All fields are mandatory for the simulation to work correctly. They must represent real possible values for a gateway. Please refer to the LoRaWan specifications for those values. Except having real values, there is no test done for network related elements. But the LoRaEngine module will use some of those values to adjust the answer which will be done to the simulator. This allow you to test all the region and channel usage in a correct way.
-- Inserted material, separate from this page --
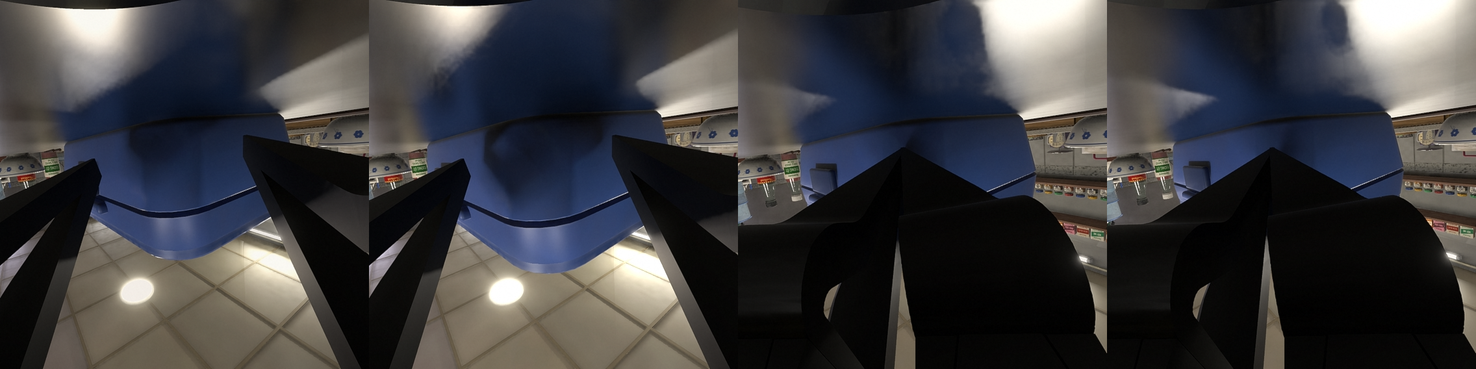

Running the simulator and the LoRaEngine on the same machine as debug more

Setting up LoRaEngine

If you want to run the LoRaEngine and the simulator on the same machine, with 2 different instances of VS Code or Visual Studio, it is possible. You'll have to setup different environment variables for the LoRaEngine. Go to the properties of the LoRaWanNetworkSrvModule

then to the debug tab:

and add the following environment variables:

• IOTEDGE_IOTHUBHOSTNAME: XXX.azure-devices.net where XXX is your IoT Hub registry name
• FACADE_AUTH_CODE: key. Where key is the secret key to access the function used to gather the device information like twins, get their own secret key to realize posting operation in Azure IoT Hub
• FACADE_SERVER_URL: https://XXX.azurewebsites.net/api where XXX is the name of your function. If you want as well to debug the functions, you can do it. See full documentation here if needed.
• LOG_LEVEL:
  • "1" or "Debug": Everything is logged, including the up- and downstream messages to the packet forwarder
  • "2" or "Information": Errors and information are logged.
  • "3" or "Error": Only errors are logged.
• ENABLE_GATEWAY: false this will allow to directly post the data from the devices to Azure IoT Hub. If you have a gateway, you'll need to specify true and adjust other environment variable. See full documentation here if needed.
• LOG_TO_HUB: false. So you won't log the data into Azure IoT Hub

Setting up the LoRaSimulator

LoRaSimulator is ready to run directly. Just make sure the testconfig.json file is present in the same directory as the executable. See the devices and gateway section above for more information.

Advices for breakpoints and debug

All the code is running in different threads and asynchronously. So make sure you pause either both environment or send only one message on one or the other direction to avoid collisions in data processing.

the UDP Port used by the LoRaEngine to listen is 1680. The port used by the LoRaSimulator is 1681 which does allow to run both on the same machine. You can change both ports in the source code.

It is as well possible to debug both in a Docker container. Both solution should be first deployed and attached to the containers to be able to debug.